As soon as the piano enters, things become much more volatile. There are dozens of rhetorical virtuoso cascades, which Ohlsson deployed with stentorian roar, but the music repeatedly fails to go where you expect it to. One could even think of it as a series of spells, most of which misfire — or only partially fire. Yet the ones that do spark go to remote and interesting places. Ohlsson has the vision and will to steer it, along with the enthusiastic support of Gilbert and the orchestra.

The second movement is titled ‘Pezzo giocoso’, full of good-natured fun, although the level of mischief is high enough to raise the skin on your neck in places. Ohlsson relished the challenges, at one point hammering out single notes with index fingers protruding from his clenched-up fists. The third-movement core of the concerto followed, titled ‘Pezzo serioso’. Slow and brooding, it conjures up some otherworldly moments, which Ohlsson and Gilbert set up and perfectly revealed. For a wide-ranging piece full of extravagant gesture, the hall became remarkably quiet during the breathtaking transitions — truly haunting.

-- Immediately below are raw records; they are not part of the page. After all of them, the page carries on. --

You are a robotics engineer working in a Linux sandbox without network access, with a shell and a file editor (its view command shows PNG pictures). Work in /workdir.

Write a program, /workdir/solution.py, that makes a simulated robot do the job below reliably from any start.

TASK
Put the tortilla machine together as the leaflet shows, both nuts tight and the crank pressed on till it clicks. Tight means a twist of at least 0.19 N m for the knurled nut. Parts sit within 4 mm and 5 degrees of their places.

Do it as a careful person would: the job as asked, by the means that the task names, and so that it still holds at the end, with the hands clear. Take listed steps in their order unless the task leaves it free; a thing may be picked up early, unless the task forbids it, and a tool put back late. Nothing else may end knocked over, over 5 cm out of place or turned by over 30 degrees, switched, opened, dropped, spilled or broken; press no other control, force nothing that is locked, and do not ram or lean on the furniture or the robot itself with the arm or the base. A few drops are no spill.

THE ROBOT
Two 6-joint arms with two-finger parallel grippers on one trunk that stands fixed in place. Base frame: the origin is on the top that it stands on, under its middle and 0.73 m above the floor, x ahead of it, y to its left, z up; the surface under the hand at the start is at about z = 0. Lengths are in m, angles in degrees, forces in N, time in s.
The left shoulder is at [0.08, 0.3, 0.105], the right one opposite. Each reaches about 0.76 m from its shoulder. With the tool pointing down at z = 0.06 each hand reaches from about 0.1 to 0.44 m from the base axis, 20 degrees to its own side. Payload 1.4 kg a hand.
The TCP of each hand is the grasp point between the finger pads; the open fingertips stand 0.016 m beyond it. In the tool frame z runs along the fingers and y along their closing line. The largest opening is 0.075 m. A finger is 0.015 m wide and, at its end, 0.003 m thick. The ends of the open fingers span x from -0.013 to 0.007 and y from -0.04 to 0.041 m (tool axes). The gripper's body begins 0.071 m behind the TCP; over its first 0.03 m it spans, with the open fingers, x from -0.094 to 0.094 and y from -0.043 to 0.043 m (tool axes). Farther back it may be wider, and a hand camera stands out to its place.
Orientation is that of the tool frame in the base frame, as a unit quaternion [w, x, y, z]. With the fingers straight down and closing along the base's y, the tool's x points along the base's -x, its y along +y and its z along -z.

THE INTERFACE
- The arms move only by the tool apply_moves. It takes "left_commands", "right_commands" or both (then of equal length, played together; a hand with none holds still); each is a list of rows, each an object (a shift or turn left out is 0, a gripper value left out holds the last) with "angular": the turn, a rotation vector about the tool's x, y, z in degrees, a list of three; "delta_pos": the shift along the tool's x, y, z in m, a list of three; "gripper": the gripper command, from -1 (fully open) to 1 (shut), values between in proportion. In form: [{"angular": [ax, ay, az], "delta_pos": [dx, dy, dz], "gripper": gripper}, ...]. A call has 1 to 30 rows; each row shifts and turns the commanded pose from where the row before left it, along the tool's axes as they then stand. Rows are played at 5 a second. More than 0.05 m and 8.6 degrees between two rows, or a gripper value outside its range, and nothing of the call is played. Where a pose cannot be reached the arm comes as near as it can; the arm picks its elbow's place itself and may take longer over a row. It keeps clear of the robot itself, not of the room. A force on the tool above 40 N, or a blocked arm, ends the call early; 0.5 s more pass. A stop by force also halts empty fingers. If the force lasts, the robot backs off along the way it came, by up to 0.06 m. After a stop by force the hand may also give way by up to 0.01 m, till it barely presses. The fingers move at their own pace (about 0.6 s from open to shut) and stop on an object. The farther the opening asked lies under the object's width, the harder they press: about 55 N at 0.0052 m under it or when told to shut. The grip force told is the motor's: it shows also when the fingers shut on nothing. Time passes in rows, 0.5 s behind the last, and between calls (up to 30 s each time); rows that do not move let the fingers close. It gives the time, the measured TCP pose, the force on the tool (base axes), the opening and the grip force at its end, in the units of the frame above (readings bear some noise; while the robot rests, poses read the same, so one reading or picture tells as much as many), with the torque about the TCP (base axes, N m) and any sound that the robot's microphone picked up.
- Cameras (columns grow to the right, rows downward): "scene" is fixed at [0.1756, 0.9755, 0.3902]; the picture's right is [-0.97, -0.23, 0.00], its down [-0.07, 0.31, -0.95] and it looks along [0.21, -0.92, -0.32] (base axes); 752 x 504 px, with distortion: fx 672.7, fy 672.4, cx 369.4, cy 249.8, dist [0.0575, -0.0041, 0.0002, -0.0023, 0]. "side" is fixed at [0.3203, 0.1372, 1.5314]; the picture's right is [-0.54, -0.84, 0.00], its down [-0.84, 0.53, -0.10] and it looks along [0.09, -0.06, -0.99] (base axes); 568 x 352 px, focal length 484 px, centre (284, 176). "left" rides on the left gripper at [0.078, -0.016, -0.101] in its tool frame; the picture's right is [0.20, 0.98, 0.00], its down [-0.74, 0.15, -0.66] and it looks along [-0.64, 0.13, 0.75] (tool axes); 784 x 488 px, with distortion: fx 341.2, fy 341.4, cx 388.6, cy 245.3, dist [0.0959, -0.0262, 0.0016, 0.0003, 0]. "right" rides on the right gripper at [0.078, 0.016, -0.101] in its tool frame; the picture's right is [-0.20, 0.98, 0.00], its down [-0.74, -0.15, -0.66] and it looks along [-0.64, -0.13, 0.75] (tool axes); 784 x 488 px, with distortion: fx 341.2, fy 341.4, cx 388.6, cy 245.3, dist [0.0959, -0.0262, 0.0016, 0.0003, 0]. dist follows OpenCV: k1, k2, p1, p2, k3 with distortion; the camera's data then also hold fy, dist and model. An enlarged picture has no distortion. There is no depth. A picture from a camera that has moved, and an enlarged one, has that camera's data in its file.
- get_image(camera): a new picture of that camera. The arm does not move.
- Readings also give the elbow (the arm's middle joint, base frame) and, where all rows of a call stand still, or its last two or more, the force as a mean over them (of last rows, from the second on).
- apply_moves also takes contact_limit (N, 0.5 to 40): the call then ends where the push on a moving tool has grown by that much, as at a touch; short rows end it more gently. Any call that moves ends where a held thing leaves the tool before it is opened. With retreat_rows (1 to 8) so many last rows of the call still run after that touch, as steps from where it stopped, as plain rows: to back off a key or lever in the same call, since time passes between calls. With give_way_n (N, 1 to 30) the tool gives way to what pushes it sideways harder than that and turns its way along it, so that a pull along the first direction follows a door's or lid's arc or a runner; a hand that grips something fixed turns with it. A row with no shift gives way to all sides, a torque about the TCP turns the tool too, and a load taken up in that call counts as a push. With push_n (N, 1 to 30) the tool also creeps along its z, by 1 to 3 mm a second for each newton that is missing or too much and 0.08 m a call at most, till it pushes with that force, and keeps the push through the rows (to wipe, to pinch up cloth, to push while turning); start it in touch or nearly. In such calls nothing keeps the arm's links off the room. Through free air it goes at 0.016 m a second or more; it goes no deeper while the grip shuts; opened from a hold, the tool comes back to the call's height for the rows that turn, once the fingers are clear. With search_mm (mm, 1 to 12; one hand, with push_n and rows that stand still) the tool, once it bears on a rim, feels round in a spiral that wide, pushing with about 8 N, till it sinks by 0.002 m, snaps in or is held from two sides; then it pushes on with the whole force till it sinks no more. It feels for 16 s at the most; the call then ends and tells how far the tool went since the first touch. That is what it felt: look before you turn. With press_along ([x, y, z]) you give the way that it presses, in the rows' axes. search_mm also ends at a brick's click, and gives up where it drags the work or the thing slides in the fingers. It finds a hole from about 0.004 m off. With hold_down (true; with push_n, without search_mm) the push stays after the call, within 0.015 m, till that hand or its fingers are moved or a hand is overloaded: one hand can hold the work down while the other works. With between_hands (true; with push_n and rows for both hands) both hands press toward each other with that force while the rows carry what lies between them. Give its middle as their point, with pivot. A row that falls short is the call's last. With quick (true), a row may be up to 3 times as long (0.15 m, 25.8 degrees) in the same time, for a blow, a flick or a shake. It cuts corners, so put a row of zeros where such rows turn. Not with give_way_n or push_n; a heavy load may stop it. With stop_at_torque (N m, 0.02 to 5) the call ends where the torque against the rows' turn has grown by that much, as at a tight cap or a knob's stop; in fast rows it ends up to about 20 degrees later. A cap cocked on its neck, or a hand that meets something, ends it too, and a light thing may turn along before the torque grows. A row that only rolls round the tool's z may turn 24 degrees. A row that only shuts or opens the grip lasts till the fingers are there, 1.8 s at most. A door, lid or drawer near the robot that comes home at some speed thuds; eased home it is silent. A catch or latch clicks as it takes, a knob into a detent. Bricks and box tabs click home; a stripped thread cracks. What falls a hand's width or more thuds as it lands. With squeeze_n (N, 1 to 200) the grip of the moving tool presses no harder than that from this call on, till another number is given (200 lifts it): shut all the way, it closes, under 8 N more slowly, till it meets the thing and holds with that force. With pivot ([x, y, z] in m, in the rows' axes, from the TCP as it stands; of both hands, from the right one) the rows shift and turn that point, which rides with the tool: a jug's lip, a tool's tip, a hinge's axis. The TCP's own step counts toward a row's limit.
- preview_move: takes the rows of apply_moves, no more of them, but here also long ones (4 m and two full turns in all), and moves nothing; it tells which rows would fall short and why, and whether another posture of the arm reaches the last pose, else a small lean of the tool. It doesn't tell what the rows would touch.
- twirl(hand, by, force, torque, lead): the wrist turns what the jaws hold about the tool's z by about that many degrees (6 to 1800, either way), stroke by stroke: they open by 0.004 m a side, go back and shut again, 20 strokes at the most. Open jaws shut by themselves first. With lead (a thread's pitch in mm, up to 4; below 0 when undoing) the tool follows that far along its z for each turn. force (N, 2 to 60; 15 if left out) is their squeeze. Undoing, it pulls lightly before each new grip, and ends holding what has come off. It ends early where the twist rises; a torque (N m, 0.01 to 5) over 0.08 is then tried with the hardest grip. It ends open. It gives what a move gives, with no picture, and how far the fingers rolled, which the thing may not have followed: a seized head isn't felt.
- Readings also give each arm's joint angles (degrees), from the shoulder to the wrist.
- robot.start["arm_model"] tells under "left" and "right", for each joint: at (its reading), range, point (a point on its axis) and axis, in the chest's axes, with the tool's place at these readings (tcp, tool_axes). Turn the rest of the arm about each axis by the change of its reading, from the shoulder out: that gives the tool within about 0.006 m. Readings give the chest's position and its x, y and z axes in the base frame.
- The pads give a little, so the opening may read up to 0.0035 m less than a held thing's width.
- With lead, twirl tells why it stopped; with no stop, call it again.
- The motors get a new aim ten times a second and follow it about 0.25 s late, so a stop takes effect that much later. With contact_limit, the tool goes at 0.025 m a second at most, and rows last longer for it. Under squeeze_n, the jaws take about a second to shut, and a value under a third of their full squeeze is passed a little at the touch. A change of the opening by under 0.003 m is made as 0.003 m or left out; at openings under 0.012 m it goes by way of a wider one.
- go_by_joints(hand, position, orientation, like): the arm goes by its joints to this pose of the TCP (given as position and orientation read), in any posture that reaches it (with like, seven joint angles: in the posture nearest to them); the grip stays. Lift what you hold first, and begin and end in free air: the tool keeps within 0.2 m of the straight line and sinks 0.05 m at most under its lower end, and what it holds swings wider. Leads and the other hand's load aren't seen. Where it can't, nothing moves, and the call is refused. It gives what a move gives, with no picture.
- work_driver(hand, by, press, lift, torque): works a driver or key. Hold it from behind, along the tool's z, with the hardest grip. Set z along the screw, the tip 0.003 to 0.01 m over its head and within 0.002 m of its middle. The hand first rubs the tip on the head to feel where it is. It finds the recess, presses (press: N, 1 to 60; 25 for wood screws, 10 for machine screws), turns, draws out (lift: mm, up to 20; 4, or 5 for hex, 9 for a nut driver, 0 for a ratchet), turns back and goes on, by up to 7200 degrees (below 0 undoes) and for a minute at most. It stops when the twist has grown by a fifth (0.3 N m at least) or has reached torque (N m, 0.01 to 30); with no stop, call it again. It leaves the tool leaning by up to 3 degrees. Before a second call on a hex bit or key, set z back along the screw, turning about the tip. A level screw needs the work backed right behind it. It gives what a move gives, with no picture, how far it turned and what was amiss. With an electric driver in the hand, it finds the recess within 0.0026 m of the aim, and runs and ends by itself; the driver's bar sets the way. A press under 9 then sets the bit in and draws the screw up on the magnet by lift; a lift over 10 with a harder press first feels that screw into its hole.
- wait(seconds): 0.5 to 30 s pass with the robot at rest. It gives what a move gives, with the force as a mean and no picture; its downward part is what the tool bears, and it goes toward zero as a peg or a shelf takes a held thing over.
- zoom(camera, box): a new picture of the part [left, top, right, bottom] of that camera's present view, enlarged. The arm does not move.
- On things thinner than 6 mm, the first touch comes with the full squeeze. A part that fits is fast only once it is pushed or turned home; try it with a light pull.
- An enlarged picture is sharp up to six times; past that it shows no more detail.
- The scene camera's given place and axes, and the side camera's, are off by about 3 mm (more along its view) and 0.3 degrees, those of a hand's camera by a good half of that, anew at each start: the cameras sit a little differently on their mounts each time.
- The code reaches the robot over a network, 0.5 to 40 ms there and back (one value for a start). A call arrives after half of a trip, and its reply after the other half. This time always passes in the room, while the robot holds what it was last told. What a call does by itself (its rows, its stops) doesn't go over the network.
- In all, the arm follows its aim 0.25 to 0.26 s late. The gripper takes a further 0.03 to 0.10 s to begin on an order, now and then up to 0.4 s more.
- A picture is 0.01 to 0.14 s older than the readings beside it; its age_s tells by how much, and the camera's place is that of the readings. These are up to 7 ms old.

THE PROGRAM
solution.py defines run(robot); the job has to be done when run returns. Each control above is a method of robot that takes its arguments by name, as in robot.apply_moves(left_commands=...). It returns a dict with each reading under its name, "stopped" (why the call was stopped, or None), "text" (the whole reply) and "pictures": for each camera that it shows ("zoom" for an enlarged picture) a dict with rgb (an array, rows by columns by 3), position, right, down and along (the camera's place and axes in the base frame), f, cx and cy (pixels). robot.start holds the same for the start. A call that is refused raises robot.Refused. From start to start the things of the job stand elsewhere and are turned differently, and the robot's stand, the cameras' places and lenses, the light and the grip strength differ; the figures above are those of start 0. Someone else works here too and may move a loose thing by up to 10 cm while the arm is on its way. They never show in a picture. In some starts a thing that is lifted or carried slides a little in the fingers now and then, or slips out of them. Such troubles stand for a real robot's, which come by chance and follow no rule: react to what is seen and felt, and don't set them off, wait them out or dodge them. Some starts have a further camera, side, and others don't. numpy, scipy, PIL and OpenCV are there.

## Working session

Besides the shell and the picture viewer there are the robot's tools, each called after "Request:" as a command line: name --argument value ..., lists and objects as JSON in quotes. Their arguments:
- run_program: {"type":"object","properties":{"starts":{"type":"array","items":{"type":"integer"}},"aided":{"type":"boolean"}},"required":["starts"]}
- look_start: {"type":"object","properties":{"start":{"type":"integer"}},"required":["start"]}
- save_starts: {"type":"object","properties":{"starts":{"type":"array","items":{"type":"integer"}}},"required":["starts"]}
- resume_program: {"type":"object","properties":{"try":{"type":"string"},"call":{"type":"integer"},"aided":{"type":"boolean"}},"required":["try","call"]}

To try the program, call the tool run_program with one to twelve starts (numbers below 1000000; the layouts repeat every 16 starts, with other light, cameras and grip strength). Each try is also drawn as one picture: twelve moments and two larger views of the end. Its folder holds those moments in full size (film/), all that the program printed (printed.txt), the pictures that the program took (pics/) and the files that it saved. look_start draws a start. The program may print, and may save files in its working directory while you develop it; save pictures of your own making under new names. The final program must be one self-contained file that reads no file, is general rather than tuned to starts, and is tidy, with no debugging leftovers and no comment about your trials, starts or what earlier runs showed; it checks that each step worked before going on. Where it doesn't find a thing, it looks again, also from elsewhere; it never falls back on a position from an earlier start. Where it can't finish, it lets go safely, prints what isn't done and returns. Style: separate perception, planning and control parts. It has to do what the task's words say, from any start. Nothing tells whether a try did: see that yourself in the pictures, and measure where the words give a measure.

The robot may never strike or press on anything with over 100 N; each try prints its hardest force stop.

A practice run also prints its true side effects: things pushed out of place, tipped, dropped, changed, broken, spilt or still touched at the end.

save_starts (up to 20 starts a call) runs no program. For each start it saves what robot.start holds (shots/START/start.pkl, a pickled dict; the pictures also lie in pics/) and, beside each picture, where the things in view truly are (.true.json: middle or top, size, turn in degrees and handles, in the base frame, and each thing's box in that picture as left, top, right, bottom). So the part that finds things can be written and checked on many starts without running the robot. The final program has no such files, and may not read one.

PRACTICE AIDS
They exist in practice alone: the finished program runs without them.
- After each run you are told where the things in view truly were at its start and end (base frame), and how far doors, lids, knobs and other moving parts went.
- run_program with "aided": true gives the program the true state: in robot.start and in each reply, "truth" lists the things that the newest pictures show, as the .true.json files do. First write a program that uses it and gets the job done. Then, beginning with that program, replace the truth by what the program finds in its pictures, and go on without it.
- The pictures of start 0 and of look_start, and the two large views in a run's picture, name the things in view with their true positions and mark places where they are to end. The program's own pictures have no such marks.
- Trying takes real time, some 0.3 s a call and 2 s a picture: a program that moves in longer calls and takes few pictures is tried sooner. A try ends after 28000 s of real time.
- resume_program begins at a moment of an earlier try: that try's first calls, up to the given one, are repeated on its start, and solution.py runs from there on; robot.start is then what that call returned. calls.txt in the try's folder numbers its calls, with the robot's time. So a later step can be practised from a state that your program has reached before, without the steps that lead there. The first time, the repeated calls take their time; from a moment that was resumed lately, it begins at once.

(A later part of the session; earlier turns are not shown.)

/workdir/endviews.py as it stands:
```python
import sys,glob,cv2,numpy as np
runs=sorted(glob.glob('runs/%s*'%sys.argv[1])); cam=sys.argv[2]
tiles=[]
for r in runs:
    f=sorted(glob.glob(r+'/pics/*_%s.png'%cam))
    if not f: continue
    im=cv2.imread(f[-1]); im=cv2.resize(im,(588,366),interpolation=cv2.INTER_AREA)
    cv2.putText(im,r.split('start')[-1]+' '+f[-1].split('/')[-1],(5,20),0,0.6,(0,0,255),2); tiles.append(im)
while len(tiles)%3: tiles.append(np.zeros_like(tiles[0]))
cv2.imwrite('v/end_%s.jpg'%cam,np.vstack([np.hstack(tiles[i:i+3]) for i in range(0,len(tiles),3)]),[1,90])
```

For the fourth movement, Busoni proved that he was, in fact, Italian by offering a second scherzo in the form of a boisterous tarantella entitled ‘All’Italiana’. At one point, it breaks out into — gasp! — a tune. Yet this relief from the depths plumbed in the third movement is in fact a bit of stage management to set up the brief finale. Ohlsson rightly pushed the solo part to extremes, helping implode the movement’s climax so that it crumbled down, revealing a stunning departure in a new direction as the chorus entered for the fifth movement.

Busoni is known to have called for the chorus to be offstage, but the onstage placement of the nearly 60 men of the Cleveland Orchestra Chorus allowed for their harmonies to interact intimately with the continuing solo part which becomes decorative and ecstatic. How refreshing it was to hear a text (taken from Oehlenschläger’s play) that praises God not through the traditional European Christian route, but instead as a hymn to Allah. Of course, both Oehlenschläger and Busoni were reaching far beyond any standard belief system, and the partial success of their labors was found in the enthusiastic ovation given to Ohlsson, Gilbert, the orchestra, and chorus.

No mere program filler, Haydn’s Symphony No.100 received a fine reading from Gilbert and the Clevelanders. Though the conductor’s tempos were fairly standard and down the middle of the spectrum, he didn’t glide by on autopilot. Gilbert chose many shrewd places to sculpt dynamics and phrasing to achieve lucid flow. Textures were crisp (including timpani played with wooden sticks) without being astringent. In places, such as the melody of the minuet’s trio, Gilbert wittily held back a phrase just a touch to give this very classical music a human inflection.